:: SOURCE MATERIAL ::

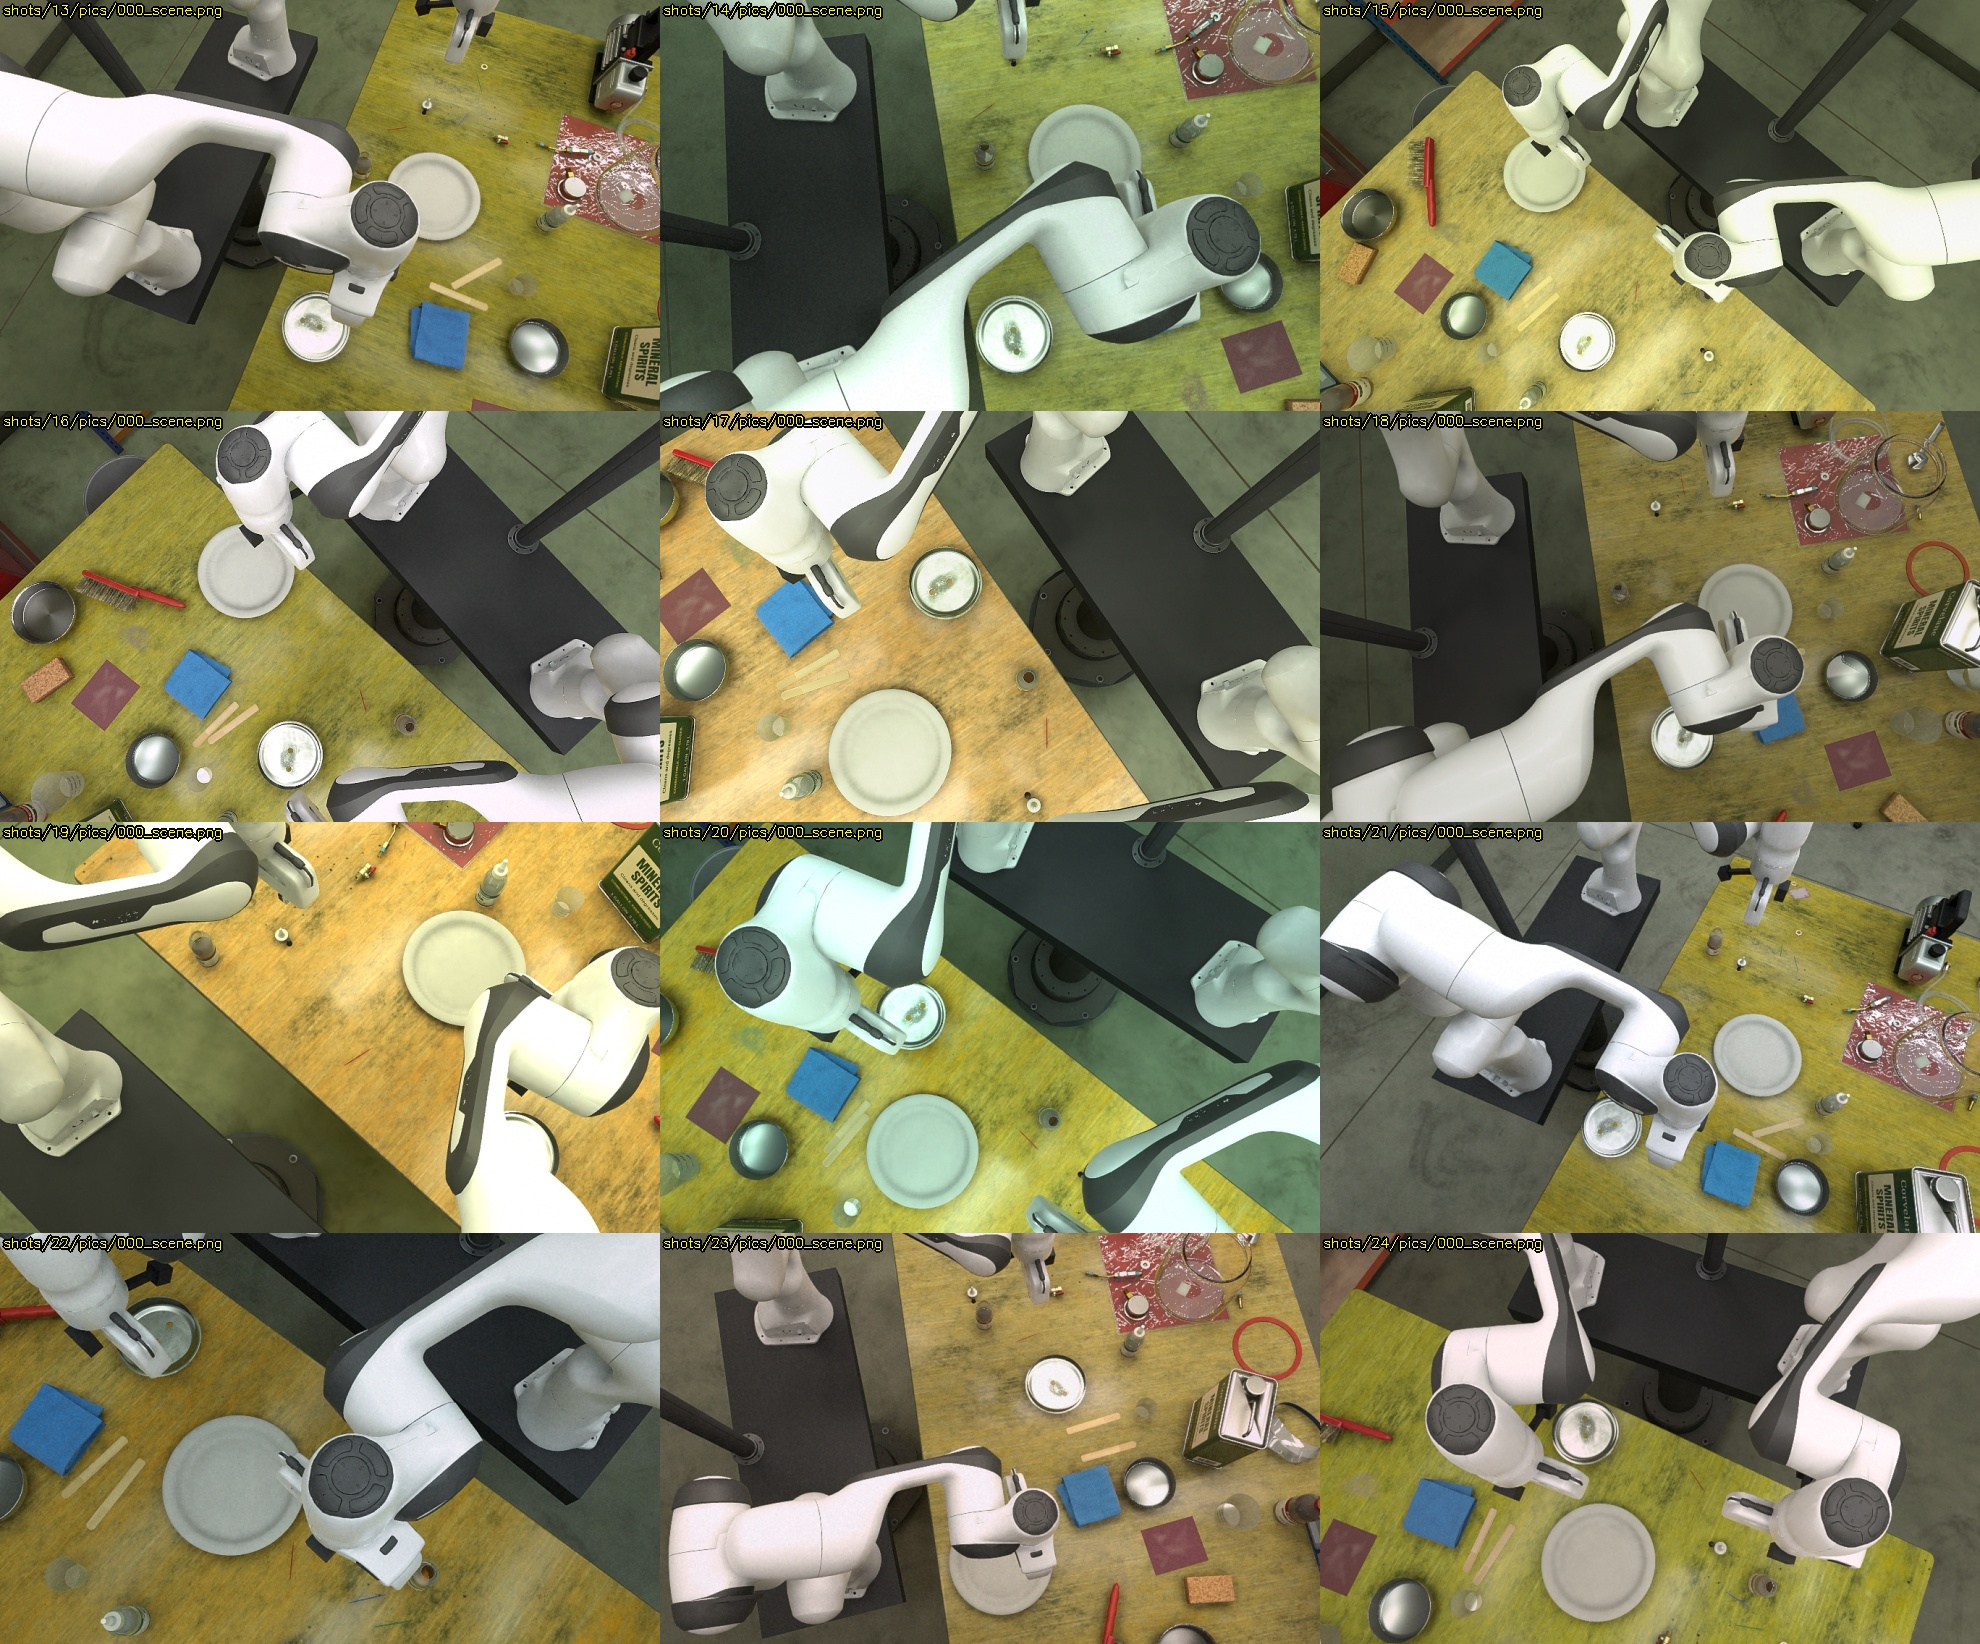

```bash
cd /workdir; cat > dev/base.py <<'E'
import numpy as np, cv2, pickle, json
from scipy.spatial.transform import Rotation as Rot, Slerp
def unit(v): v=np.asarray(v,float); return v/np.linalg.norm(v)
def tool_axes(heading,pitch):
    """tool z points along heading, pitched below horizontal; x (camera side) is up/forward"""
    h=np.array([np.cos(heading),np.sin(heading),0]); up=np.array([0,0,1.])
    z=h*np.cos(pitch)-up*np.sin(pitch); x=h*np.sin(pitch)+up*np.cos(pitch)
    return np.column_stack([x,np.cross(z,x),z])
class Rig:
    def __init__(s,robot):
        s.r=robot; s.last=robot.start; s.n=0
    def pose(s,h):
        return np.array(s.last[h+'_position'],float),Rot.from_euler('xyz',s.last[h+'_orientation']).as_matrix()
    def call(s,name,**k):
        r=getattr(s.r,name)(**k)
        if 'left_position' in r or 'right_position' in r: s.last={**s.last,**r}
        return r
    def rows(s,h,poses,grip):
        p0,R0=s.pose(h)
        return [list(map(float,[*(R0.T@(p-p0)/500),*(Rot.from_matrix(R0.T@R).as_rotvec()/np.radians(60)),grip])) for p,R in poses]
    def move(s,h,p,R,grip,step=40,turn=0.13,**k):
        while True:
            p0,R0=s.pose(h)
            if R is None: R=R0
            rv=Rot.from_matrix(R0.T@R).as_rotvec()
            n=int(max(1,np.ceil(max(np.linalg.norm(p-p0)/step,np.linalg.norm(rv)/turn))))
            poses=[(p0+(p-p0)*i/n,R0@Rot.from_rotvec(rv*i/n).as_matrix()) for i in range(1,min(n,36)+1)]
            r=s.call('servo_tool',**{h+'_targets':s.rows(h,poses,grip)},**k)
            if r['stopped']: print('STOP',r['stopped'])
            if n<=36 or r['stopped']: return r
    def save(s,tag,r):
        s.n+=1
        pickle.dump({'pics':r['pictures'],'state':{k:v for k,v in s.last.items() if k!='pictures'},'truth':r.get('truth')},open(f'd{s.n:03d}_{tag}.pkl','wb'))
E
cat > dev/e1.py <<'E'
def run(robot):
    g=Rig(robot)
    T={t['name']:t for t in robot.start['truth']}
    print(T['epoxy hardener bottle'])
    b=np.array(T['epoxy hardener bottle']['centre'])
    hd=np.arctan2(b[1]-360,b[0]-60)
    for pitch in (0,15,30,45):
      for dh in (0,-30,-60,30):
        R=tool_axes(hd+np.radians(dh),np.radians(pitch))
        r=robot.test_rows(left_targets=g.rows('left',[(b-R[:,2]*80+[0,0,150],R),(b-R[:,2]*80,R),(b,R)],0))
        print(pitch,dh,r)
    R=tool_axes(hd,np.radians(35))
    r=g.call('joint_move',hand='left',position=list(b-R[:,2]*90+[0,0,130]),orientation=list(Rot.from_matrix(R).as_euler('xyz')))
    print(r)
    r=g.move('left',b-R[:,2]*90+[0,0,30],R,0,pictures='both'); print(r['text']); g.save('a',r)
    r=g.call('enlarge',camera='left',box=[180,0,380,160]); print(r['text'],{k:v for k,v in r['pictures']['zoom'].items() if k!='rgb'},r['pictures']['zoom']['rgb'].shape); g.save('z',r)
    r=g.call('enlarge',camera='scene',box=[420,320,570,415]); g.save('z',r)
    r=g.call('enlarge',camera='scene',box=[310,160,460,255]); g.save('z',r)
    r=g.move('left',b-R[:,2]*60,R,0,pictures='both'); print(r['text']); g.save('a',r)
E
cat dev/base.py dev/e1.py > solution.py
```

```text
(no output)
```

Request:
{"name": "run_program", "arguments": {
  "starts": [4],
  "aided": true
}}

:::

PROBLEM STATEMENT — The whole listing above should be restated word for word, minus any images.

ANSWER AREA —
```bash
cd /workdir; cat > dev/base.py <<'E'
import numpy as np, cv2, pickle, json
from scipy.spatial.transform import Rotation as Rot, Slerp
def unit(v): v=np.asarray(v,float); return v/np.linalg.norm(v)
def tool_axes(heading,pitch):
    """tool z points along heading, pitched below horizontal; x (camera side) is up/forward"""
    h=np.array([np.cos(heading),np.sin(heading),0]); up=np.array([0,0,1.])
    z=h*np.cos(pitch)-up*np.sin(pitch); x=h*np.sin(pitch)+up*np.cos(pitch)
    return np.column_stack([x,np.cross(z,x),z])
class Rig:
    def __init__(s,robot):
        s.r=robot; s.last=robot.start; s.n=0
    def pose(s,h):
        return np.array(s.last[h+'_position'],float),Rot.from_euler('xyz',s.last[h+'_orientation']).as_matrix()
    def call(s,name,**k):
        r=getattr(s.r,name)(**k)
        if 'left_position' in r or 'right_position' in r: s.last={**s.last,**r}
        return r
    def rows(s,h,poses,grip):
        p0,R0=s.pose(h)
        return [list(map(float,[*(R0.T@(p-p0)/500),*(Rot.from_matrix(R0.T@R).as_rotvec()/np.radians(60)),grip])) for p,R in poses]
    def move(s,h,p,R,grip,step=40,turn=0.13,**k):
        while True:
            p0,R0=s.pose(h)
            if R is None: R=R0
            rv=Rot.from_matrix(R0.T@R).as_rotvec()
            n=int(max(1,np.ceil(max(np.linalg.norm(p-p0)/step,np.linalg.norm(rv)/turn))))
            poses=[(p0+(p-p0)*i/n,R0@Rot.from_rotvec(rv*i/n).as_matrix()) for i in range(1,min(n,36)+1)]
            r=s.call('servo_tool',**{h+'_targets':s.rows(h,poses,grip)},**k)
            if r['stopped']: print('STOP',r['stopped'])
            if n<=36 or r['stopped']: return r
    def save(s,tag,r):
        s.n+=1
        pickle.dump({'pics':r['pictures'],'state':{k:v for k,v in s.last.items() if k!='pictures'},'truth':r.get('truth')},open(f'd{s.n:03d}_{tag}.pkl','wb'))
E
cat > dev/e1.py <<'E'
def run(robot):
    g=Rig(robot)
    T={t['name']:t for t in robot.start['truth']}
    print(T['epoxy hardener bottle'])
    b=np.array(T['epoxy hardener bottle']['centre'])
    hd=np.arctan2(b[1]-360,b[0]-60)
    for pitch in (0,15,30,45):
      for dh in (0,-30,-60,30):
        R=tool_axes(hd+np.radians(dh),np.radians(pitch))
        r=robot.test_rows(left_targets=g.rows('left',[(b-R[:,2]*80+[0,0,150],R),(b-R[:,2]*80,R),(b,R)],0))
        print(pitch,dh,r)
    R=tool_axes(hd,np.radians(35))
    r=g.call('joint_move',hand='left',position=list(b-R[:,2]*90+[0,0,130]),orientation=list(Rot.from_matrix(R).as_euler('xyz')))
    print(r)
    r=g.move('left',b-R[:,2]*90+[0,0,30],R,0,pictures='both'); print(r['text']); g.save('a',r)
    r=g.call('enlarge',camera='left',box=[180,0,380,160]); print(r['text'],{k:v for k,v in r['pictures']['zoom'].items() if k!='rgb'},r['pictures']['zoom']['rgb'].shape); g.save('z',r)
    r=g.call('enlarge',camera='scene',box=[420,320,570,415]); g.save('z',r)
    r=g.call('enlarge',camera='scene',box=[310,160,460,255]); g.save('z',r)
    r=g.move('left',b-R[:,2]*60,R,0,pictures='both'); print(r['text']); g.save('a',r)
E
cat dev/base.py dev/e1.py > solution.py
```

```text
(no output)
```

Request:
{"name": "run_program", "arguments": {
  "starts": [4],
  "aided": true
}}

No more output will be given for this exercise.